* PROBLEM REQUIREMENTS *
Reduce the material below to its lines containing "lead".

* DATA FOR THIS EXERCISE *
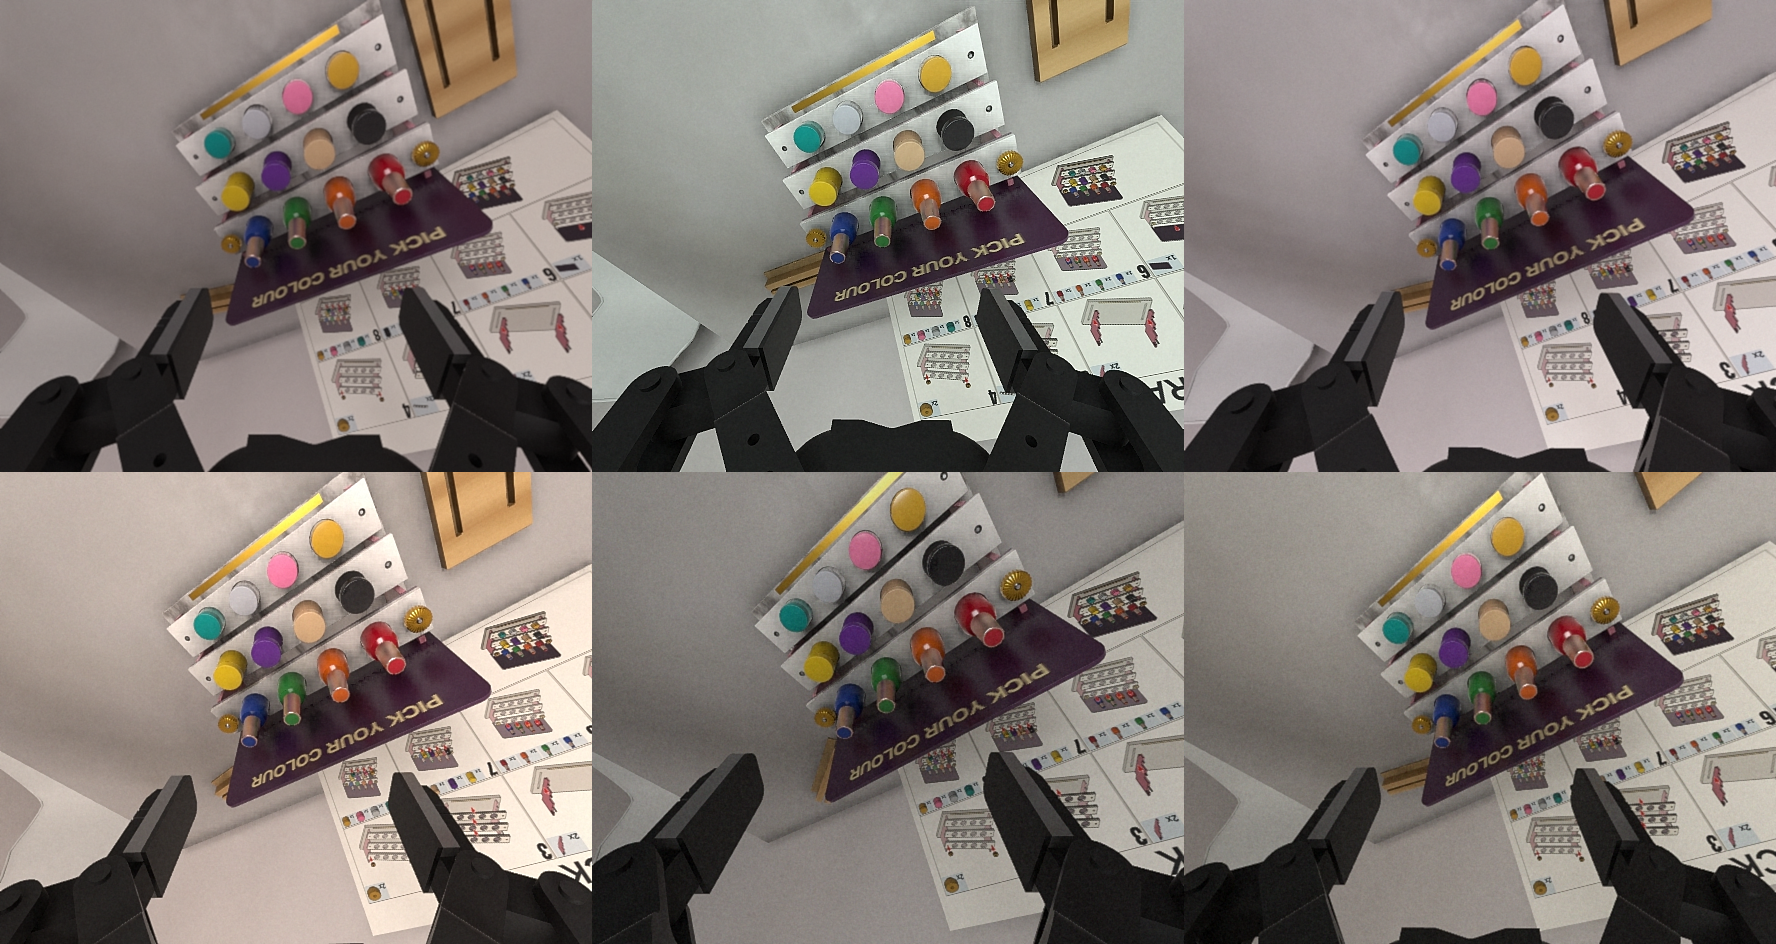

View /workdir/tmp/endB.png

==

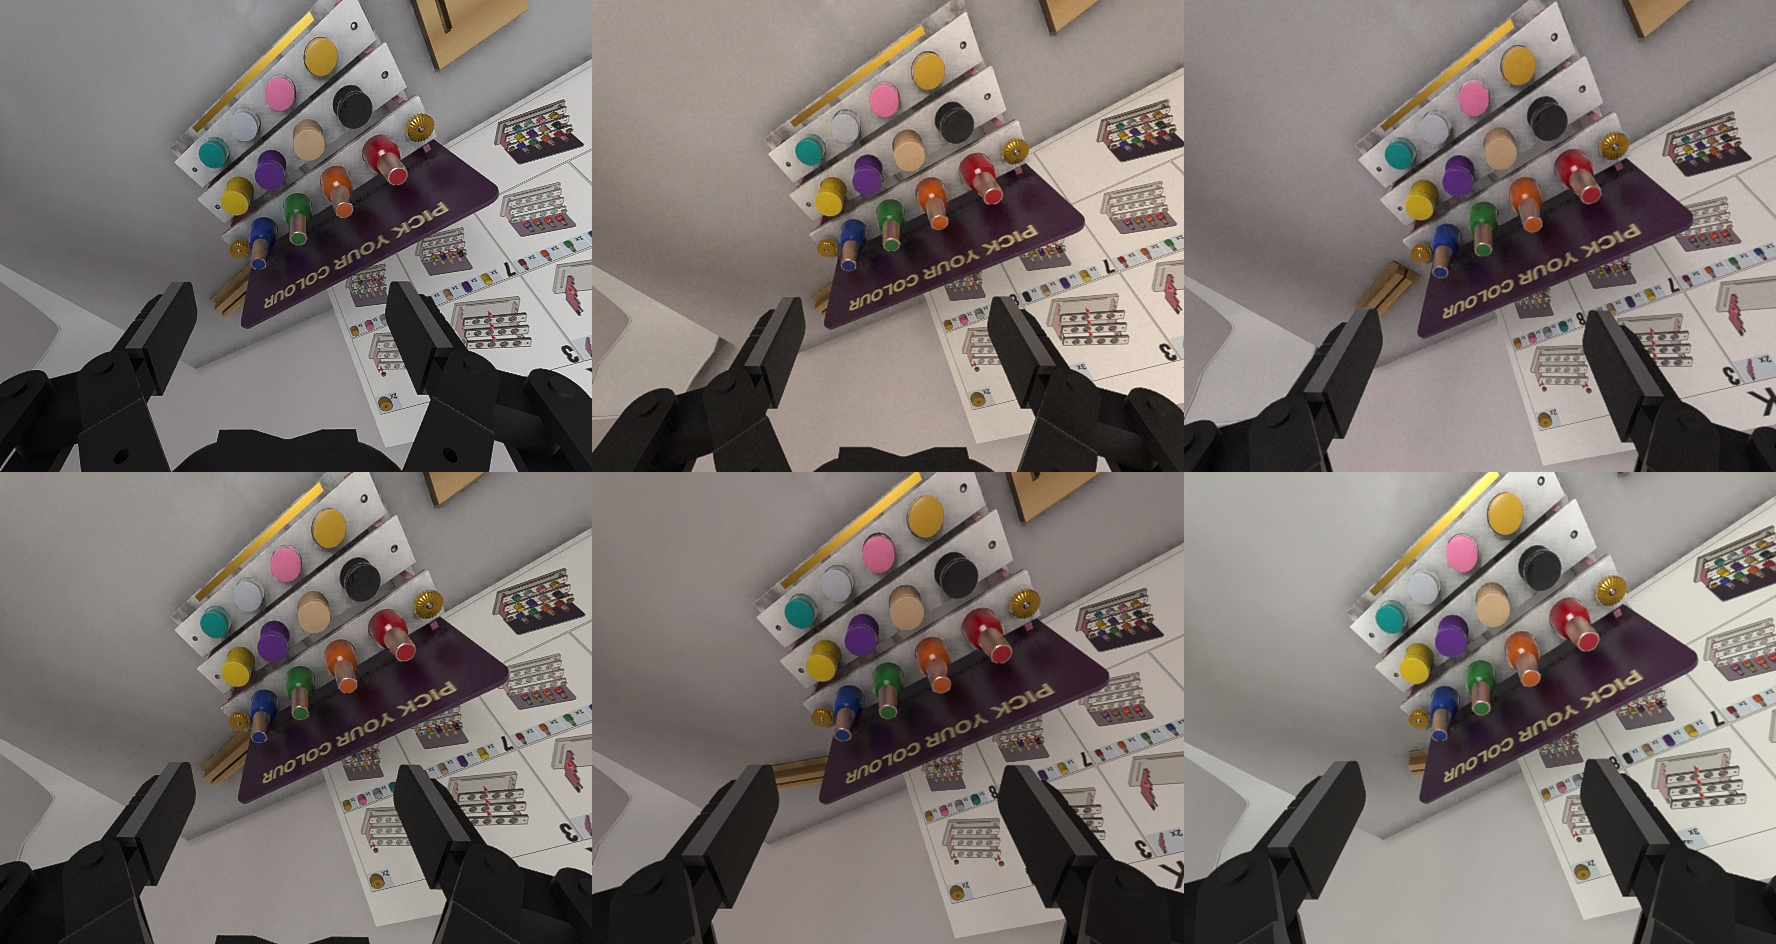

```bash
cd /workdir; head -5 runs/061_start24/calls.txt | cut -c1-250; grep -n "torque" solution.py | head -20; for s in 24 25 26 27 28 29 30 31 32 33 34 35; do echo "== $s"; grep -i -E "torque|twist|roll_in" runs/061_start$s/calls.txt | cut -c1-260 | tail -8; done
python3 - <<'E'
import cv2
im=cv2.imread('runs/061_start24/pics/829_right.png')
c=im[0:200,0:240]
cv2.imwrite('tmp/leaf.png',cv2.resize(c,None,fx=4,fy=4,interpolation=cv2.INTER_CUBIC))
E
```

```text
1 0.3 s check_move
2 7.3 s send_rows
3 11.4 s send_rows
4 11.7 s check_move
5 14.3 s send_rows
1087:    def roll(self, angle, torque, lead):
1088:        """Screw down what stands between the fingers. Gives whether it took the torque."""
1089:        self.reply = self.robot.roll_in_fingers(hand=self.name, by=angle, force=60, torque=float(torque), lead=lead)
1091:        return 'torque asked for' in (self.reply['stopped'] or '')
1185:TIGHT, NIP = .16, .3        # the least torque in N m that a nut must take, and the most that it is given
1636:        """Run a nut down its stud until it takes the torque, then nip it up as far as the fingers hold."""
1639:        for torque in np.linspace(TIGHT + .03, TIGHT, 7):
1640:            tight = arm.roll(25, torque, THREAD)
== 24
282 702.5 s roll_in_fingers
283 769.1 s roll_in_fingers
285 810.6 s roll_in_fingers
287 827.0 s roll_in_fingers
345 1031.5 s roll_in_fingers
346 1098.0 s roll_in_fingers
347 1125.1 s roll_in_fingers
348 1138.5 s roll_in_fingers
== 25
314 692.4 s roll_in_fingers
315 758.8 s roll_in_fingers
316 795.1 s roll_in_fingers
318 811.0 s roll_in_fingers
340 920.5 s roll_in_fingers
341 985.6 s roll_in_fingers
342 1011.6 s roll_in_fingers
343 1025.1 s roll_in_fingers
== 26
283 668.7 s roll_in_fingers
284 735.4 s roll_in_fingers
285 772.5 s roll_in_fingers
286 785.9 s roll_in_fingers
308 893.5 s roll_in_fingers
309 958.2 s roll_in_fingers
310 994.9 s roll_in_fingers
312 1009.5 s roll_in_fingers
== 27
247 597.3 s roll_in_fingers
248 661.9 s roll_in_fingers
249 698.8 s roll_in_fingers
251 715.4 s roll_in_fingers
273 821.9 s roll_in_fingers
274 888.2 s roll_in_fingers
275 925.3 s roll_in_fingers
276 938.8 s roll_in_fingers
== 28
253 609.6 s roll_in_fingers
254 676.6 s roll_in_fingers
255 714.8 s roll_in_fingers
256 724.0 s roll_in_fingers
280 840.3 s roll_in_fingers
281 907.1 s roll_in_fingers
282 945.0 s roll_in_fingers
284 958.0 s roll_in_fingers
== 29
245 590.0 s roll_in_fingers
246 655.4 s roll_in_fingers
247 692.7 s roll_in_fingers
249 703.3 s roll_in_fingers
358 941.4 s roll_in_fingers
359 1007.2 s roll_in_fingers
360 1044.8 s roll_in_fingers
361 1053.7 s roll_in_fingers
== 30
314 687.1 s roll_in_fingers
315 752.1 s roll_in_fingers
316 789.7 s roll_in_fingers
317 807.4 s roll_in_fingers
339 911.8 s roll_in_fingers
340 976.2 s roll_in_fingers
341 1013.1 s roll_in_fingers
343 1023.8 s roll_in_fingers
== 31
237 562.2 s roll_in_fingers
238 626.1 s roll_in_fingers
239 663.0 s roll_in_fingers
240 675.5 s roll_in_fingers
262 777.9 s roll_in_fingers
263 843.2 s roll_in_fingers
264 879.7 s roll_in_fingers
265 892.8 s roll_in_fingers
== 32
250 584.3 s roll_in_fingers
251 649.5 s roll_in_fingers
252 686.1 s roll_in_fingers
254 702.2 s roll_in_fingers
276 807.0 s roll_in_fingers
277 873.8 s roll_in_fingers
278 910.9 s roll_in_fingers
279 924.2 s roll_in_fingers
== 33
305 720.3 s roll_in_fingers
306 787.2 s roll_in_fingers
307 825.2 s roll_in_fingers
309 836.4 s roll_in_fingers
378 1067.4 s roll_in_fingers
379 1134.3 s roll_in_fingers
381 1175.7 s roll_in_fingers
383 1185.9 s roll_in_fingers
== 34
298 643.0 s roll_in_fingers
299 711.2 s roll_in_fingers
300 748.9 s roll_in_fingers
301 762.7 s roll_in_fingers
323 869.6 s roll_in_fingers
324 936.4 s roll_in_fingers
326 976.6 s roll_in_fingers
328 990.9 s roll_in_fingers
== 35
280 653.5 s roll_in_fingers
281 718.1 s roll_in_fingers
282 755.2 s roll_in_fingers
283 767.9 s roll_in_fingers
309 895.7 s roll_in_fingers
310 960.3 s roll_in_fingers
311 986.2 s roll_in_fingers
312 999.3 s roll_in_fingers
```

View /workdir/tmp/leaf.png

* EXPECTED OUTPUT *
1087:    def roll(self, angle, torque, lead):
1089:        self.reply = self.robot.roll_in_fingers(hand=self.name, by=angle, force=60, torque=float(torque), lead=lead)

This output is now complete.